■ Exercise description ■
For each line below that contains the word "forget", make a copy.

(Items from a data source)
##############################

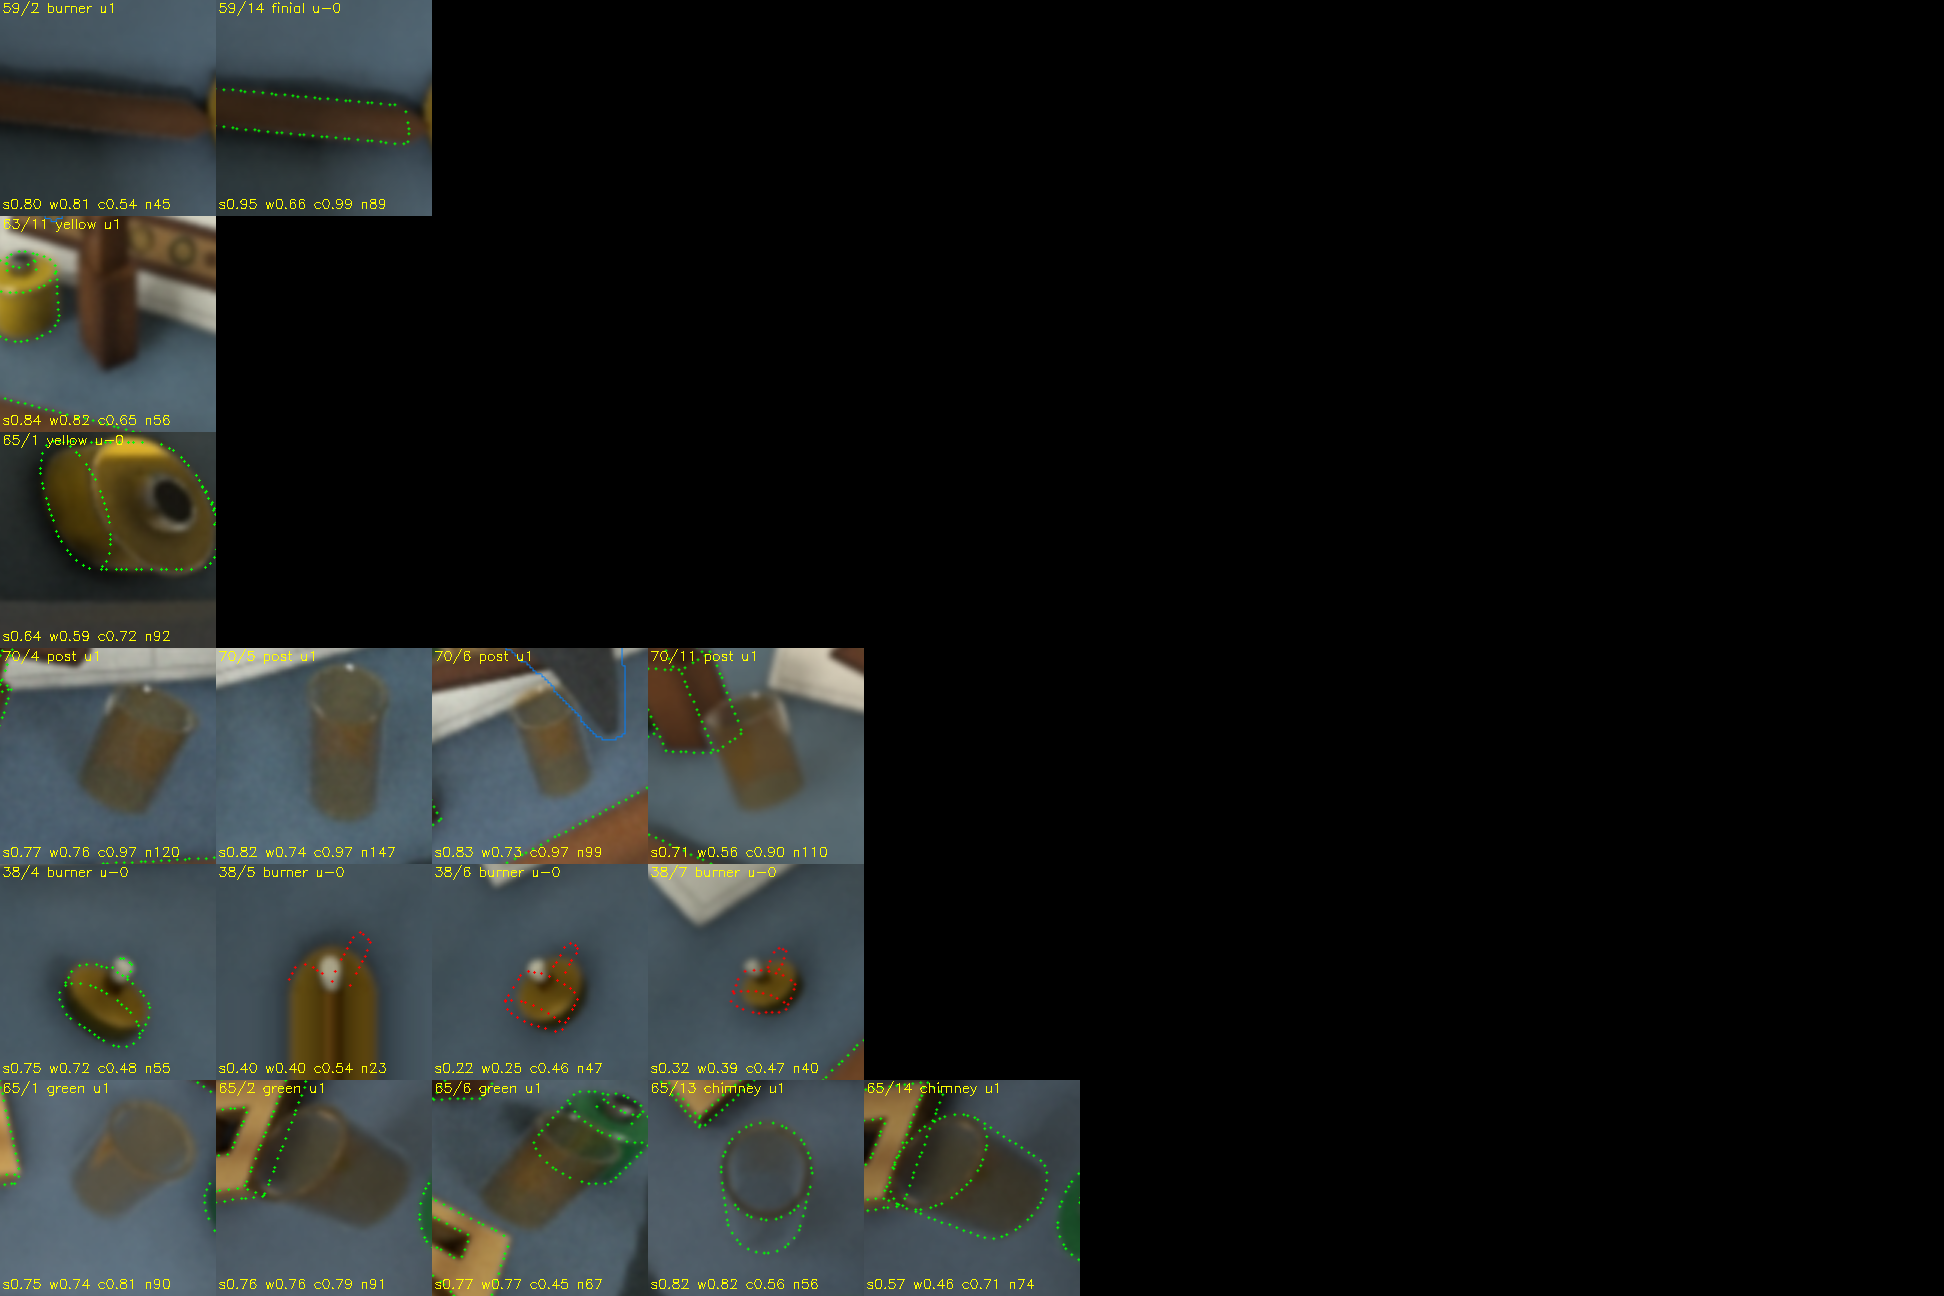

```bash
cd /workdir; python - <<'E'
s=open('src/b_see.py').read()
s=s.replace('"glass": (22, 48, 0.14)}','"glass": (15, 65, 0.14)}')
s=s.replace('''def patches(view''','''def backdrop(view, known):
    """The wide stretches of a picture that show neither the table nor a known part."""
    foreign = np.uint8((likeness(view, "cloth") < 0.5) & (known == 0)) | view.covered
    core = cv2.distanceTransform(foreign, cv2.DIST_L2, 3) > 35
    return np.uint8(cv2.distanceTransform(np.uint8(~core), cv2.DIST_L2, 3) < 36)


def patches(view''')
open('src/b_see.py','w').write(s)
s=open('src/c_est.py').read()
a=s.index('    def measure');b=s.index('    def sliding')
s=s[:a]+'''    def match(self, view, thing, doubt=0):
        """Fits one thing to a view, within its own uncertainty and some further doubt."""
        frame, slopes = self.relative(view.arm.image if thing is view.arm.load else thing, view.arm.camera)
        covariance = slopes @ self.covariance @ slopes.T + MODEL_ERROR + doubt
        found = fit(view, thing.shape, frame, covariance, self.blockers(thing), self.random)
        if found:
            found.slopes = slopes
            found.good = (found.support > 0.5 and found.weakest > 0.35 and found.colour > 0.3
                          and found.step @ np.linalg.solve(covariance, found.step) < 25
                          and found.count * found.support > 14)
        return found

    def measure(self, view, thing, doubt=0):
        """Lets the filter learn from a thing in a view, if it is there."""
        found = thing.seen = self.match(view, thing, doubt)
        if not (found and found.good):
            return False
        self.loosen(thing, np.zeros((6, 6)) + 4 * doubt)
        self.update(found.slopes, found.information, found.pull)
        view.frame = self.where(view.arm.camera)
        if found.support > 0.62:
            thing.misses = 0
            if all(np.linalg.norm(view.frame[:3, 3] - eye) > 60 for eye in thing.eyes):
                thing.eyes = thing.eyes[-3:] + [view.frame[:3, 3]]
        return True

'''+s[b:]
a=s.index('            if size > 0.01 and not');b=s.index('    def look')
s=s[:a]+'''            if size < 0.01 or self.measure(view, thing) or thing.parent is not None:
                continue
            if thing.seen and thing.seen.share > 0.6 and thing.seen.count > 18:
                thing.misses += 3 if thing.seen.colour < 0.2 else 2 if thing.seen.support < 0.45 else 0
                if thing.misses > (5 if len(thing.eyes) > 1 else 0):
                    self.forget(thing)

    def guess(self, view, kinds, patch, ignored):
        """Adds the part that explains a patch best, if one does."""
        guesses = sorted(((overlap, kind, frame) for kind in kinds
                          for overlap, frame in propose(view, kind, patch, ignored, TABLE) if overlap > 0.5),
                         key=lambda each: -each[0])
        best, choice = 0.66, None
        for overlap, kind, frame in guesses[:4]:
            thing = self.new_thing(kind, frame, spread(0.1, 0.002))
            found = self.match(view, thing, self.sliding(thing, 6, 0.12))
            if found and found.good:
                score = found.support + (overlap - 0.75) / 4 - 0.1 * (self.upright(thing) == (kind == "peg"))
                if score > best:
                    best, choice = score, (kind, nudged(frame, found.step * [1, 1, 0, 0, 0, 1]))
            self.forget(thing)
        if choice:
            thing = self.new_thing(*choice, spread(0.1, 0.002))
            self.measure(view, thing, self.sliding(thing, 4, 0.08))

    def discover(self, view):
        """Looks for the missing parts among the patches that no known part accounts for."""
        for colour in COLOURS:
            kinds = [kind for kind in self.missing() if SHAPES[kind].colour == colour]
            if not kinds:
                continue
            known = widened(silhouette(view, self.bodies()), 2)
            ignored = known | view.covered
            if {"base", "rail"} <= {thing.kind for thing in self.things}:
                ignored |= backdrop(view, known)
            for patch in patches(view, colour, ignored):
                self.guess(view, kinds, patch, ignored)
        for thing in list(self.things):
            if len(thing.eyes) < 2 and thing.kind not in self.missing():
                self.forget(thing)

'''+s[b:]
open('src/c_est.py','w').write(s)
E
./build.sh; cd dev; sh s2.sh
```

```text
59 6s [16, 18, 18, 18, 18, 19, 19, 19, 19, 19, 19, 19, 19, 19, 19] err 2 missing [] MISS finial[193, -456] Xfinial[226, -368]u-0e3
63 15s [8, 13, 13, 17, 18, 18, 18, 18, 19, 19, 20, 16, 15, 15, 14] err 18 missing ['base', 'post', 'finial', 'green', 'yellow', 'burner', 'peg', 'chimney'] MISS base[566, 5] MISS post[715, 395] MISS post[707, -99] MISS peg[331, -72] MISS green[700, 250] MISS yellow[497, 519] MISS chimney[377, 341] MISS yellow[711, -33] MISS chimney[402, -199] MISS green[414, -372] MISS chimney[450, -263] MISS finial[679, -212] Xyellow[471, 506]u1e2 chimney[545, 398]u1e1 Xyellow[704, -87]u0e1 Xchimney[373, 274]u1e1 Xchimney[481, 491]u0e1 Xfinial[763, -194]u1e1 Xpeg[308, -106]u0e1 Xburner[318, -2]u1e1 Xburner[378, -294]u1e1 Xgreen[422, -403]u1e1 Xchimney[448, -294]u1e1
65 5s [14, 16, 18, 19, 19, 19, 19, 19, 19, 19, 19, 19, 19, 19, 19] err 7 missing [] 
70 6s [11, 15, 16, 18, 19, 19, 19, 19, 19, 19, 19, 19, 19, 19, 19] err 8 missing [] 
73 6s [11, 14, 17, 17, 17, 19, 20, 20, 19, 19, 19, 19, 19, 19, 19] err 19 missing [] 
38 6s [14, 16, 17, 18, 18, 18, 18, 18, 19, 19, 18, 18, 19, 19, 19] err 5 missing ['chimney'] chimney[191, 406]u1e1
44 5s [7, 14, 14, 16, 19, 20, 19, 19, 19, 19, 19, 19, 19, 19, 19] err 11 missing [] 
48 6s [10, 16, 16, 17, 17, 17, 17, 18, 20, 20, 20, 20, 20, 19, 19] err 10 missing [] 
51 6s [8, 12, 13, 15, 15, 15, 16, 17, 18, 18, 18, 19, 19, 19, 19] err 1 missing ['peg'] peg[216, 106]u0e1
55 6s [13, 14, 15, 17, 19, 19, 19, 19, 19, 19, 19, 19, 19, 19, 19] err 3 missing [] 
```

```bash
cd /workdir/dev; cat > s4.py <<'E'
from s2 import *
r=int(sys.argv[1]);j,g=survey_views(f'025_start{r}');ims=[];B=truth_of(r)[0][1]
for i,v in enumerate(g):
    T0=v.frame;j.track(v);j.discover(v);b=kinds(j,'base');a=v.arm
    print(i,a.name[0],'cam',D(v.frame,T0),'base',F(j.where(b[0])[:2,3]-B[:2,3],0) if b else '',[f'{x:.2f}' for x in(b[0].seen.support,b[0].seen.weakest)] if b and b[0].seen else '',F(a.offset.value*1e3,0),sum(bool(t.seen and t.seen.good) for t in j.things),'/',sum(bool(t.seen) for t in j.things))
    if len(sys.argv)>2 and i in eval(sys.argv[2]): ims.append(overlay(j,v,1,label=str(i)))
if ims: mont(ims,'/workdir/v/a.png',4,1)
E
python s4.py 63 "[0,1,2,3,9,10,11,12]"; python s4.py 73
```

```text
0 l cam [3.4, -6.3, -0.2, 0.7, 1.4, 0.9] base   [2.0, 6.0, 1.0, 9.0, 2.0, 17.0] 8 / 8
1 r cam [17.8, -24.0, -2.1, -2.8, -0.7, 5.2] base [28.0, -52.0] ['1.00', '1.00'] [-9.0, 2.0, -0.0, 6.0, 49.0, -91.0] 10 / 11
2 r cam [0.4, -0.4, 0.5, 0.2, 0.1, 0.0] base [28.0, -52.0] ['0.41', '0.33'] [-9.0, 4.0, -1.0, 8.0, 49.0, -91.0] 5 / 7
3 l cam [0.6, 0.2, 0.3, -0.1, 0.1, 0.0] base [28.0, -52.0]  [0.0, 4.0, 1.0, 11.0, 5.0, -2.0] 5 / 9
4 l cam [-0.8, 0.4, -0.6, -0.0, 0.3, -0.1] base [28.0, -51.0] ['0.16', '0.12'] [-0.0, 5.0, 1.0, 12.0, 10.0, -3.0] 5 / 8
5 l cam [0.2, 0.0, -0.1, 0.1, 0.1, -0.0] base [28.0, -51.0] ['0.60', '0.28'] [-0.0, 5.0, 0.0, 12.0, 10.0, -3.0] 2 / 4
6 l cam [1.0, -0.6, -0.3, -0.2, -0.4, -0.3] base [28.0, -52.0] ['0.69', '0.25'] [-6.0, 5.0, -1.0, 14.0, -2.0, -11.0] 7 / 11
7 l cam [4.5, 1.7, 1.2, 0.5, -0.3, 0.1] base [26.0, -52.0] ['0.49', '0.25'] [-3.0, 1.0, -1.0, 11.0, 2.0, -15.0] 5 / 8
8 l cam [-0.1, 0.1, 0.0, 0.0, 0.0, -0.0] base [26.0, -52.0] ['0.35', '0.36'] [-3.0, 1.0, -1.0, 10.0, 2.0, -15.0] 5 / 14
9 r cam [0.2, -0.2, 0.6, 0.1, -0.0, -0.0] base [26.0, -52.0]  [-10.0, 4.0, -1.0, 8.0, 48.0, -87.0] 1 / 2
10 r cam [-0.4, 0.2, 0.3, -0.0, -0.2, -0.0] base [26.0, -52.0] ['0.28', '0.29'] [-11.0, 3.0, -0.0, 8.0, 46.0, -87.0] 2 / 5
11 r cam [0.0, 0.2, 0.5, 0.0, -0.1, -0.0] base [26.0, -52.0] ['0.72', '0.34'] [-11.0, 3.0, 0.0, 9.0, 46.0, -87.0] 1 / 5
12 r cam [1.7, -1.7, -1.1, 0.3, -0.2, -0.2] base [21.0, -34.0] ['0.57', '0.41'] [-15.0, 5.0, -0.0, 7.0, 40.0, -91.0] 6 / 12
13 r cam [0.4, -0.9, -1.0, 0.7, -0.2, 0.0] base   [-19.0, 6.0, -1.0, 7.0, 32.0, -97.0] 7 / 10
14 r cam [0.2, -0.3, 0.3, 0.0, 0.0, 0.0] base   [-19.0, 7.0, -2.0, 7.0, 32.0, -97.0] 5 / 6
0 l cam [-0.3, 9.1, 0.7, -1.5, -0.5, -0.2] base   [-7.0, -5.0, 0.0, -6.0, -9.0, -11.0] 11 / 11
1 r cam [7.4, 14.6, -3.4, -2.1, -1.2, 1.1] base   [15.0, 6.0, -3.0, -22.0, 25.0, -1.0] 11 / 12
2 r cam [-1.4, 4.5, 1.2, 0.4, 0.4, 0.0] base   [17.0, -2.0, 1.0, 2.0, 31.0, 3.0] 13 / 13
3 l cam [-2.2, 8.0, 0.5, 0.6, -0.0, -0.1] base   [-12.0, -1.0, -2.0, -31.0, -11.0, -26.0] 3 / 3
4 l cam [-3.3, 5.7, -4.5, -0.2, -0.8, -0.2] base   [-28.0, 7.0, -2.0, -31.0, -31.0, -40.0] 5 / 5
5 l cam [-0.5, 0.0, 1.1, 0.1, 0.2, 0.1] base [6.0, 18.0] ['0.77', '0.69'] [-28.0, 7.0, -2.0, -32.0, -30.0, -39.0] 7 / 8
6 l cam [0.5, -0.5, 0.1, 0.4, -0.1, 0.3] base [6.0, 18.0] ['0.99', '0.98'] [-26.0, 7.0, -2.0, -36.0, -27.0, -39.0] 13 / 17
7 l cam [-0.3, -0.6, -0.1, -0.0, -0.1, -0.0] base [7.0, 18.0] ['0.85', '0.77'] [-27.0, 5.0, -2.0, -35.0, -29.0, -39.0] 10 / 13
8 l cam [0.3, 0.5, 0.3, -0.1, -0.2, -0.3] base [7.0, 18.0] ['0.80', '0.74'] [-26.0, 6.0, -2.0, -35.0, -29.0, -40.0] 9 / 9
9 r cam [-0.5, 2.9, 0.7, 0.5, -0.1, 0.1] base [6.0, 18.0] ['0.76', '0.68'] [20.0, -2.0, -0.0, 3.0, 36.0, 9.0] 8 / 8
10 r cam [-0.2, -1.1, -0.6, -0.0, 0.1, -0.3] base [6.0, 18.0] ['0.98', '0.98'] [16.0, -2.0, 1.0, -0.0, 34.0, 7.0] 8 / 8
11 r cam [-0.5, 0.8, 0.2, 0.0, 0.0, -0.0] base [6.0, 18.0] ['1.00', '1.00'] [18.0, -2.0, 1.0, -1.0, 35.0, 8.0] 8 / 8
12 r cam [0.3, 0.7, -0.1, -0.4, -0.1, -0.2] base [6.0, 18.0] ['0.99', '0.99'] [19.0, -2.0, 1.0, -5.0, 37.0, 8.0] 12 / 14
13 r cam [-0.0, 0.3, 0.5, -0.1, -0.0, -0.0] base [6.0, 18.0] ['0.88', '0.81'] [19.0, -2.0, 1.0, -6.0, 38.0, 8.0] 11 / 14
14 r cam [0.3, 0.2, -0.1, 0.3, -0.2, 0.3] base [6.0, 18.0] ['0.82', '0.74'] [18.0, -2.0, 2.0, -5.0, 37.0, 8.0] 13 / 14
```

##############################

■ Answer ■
                    self.forget(thing)
            self.forget(thing)
                self.forget(thing)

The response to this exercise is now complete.